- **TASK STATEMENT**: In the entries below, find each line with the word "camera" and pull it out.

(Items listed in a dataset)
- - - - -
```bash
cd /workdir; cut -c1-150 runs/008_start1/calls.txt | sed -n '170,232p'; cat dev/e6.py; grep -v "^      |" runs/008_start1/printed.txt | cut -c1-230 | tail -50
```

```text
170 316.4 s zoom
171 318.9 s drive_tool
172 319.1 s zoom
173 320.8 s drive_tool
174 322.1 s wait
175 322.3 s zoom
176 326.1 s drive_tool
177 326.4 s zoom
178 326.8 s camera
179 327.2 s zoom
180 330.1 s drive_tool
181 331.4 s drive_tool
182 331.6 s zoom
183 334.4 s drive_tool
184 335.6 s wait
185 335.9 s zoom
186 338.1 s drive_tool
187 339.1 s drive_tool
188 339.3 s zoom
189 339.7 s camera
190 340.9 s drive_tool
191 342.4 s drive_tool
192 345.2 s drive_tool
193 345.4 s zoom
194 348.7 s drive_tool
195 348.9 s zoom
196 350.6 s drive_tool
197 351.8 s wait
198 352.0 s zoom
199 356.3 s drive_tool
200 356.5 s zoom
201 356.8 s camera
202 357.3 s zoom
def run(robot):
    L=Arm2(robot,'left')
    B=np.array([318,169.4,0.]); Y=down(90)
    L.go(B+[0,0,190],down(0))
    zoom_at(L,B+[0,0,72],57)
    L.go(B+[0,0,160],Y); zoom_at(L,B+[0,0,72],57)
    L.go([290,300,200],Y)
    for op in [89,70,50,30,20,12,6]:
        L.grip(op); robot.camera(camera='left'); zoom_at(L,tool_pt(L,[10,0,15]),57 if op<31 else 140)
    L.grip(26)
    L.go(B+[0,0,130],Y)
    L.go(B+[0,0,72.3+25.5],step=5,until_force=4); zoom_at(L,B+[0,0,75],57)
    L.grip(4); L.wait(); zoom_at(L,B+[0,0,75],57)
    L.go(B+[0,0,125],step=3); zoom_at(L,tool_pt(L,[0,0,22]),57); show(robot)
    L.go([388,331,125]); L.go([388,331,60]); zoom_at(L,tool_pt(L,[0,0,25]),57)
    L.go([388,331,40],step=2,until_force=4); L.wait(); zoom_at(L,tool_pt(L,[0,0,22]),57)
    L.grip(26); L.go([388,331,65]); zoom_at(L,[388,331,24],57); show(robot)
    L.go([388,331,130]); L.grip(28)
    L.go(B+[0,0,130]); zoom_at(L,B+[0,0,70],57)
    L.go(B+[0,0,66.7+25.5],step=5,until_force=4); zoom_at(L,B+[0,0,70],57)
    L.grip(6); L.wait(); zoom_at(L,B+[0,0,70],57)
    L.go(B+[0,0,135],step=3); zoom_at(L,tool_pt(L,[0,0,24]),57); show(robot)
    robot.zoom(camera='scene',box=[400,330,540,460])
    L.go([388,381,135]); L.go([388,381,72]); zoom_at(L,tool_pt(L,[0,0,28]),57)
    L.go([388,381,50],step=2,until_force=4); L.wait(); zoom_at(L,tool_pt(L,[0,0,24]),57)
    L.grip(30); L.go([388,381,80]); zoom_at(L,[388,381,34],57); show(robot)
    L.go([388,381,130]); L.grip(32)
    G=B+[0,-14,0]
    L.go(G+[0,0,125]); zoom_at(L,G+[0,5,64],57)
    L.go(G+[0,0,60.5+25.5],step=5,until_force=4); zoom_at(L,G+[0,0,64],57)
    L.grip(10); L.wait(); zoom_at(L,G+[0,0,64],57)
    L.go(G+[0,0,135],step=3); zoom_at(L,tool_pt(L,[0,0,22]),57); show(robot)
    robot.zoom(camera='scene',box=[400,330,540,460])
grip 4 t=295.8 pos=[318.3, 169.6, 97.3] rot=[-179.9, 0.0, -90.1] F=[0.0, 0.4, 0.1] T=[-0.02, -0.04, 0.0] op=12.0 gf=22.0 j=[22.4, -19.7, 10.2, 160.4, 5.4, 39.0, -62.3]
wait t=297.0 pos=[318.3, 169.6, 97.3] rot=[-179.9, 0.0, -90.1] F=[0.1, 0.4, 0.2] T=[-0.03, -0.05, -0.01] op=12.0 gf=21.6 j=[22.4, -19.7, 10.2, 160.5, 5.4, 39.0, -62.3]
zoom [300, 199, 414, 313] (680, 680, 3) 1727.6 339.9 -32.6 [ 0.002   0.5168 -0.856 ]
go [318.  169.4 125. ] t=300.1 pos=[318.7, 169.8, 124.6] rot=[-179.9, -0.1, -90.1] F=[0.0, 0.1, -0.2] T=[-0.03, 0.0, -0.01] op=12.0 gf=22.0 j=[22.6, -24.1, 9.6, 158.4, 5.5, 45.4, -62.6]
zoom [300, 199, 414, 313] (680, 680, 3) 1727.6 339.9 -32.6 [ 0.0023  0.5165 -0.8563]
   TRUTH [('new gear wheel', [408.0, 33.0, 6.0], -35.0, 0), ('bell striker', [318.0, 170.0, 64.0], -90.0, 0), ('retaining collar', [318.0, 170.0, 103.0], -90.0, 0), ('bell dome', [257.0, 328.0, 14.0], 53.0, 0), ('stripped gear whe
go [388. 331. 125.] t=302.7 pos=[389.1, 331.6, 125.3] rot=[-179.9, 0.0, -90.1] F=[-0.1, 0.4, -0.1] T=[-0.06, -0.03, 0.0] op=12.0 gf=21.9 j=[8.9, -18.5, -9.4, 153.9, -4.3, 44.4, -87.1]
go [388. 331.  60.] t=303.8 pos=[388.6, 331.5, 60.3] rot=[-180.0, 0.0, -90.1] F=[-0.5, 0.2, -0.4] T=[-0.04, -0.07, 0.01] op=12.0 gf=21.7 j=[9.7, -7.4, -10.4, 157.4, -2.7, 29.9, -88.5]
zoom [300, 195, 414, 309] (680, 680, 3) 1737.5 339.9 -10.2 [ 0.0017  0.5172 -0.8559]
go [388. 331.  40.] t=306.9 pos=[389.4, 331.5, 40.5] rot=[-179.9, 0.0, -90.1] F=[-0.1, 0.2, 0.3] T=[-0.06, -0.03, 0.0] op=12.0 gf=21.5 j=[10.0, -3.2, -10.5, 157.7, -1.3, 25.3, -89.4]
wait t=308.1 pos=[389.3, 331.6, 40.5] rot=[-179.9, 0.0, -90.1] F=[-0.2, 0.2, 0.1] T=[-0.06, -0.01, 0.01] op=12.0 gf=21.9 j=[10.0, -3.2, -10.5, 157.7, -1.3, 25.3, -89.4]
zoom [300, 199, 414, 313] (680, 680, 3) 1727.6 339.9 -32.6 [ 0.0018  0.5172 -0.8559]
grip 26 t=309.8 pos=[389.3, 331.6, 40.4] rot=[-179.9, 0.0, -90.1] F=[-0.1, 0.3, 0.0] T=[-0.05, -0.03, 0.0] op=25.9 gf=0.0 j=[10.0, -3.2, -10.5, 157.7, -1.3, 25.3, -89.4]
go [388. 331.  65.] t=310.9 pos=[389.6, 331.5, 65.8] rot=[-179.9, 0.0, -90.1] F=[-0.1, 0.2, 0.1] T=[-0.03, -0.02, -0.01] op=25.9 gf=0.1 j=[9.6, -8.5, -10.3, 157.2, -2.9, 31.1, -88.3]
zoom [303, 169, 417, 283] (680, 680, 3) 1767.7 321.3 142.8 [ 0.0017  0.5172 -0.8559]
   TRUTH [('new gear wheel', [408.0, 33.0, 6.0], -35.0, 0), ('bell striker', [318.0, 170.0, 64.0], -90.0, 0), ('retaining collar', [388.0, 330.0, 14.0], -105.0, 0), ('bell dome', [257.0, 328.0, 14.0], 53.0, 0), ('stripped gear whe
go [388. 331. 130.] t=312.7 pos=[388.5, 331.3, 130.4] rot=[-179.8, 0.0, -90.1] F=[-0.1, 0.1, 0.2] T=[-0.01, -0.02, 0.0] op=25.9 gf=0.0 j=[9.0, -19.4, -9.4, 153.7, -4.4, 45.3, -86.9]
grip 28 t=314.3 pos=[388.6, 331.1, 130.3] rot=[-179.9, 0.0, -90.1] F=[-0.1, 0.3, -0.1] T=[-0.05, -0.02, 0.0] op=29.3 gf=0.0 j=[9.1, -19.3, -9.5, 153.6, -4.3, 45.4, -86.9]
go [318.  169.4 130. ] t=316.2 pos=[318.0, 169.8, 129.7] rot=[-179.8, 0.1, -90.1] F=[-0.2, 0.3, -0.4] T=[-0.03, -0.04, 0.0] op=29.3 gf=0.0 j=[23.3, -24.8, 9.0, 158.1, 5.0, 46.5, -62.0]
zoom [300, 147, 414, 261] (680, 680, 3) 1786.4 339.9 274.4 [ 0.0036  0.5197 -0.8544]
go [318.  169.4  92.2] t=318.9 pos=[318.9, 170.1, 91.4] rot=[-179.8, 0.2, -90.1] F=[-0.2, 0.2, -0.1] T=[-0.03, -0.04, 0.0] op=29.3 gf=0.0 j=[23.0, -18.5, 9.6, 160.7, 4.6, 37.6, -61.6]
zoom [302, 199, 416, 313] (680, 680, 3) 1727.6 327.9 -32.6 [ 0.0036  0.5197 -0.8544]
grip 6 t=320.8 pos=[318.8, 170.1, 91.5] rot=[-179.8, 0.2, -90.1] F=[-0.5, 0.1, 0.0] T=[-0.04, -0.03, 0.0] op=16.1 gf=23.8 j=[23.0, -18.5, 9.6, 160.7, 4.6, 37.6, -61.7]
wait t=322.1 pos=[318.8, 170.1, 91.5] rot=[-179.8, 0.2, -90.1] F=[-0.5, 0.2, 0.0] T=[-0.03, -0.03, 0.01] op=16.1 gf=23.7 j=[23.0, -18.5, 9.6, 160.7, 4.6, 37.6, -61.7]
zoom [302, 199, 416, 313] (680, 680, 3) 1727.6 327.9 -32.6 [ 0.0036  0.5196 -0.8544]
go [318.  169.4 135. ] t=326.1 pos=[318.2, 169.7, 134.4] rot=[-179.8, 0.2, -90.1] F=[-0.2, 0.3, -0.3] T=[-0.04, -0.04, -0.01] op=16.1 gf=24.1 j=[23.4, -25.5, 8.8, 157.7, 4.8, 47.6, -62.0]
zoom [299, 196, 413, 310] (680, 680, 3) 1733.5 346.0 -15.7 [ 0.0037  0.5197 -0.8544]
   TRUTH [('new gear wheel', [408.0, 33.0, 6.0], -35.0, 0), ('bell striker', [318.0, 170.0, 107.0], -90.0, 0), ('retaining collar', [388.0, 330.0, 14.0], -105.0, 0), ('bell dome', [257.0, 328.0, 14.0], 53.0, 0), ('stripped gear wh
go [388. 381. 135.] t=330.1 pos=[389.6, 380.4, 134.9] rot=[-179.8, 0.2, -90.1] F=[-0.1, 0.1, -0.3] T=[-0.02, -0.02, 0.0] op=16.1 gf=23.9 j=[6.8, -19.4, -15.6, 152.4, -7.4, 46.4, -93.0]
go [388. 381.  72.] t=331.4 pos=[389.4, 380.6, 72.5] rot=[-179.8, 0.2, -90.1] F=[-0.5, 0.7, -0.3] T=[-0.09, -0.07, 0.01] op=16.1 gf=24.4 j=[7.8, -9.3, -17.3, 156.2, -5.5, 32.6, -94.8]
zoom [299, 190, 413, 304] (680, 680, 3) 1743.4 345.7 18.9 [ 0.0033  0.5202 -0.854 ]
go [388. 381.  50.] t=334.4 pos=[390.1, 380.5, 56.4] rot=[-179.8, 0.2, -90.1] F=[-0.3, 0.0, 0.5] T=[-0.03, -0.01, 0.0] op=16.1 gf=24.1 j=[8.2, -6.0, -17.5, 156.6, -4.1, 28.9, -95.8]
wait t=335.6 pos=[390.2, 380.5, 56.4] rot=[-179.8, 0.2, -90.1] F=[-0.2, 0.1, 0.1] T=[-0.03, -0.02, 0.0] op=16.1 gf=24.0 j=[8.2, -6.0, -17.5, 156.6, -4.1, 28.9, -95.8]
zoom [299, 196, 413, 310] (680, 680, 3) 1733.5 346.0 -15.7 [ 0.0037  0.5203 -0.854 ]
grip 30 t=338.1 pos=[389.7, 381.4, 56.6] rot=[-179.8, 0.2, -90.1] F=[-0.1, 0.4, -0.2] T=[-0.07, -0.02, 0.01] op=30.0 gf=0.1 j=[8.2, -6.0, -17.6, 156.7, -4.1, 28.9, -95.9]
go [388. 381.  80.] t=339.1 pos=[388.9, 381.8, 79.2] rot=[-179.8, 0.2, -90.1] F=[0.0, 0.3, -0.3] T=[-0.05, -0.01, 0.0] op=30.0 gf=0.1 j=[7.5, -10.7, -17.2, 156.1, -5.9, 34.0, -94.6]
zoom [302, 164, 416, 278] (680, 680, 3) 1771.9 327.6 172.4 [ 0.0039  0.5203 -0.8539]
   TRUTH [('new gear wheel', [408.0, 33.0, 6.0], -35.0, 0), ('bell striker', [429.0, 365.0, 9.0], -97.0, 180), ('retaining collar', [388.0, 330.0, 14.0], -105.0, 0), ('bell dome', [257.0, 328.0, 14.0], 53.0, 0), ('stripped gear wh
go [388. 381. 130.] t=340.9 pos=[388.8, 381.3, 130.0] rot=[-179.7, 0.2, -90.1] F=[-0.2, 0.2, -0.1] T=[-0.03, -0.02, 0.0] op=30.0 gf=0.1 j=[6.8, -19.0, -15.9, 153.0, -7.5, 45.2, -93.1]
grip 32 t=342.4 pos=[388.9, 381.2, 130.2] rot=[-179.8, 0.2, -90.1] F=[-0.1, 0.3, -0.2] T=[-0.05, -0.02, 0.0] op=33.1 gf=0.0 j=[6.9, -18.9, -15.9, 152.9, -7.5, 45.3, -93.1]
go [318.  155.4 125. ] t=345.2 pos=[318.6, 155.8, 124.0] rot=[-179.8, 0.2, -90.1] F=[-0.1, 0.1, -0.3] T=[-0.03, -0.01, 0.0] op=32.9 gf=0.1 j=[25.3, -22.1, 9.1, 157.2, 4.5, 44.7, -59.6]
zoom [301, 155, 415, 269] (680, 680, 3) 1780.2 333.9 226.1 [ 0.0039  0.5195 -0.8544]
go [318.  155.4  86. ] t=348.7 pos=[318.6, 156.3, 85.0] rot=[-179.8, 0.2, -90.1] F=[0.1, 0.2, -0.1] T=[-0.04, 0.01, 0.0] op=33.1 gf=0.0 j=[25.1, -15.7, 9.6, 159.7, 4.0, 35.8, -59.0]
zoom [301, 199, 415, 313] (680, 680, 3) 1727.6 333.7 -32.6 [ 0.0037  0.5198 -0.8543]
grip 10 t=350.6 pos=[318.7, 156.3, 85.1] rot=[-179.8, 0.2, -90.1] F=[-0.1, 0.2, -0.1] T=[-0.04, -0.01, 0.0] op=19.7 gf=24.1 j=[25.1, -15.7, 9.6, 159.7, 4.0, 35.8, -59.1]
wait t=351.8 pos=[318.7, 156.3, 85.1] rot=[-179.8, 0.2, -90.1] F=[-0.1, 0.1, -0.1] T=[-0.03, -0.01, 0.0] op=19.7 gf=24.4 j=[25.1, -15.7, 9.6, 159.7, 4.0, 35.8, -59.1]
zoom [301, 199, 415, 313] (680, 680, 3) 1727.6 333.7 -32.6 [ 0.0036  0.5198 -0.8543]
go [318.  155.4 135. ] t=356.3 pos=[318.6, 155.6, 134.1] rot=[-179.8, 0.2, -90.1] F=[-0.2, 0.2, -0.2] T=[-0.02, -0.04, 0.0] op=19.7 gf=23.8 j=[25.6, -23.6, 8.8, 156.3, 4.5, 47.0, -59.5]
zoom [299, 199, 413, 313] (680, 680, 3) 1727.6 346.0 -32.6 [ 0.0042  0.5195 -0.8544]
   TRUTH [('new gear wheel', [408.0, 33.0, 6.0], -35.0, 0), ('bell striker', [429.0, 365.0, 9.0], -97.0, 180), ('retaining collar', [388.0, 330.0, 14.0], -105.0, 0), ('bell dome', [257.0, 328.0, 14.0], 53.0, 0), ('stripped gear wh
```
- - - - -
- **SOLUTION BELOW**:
178 326.8 s camera
189 339.7 s camera
201 356.8 s camera
        L.grip(op); robot.camera(camera='left'); zoom_at(L,tool_pt(L,[10,0,15]),57 if op<31 else 140)
    robot.zoom(camera='scene',box=[400,330,540,460])
    robot.zoom(camera='scene',box=[400,330,540,460])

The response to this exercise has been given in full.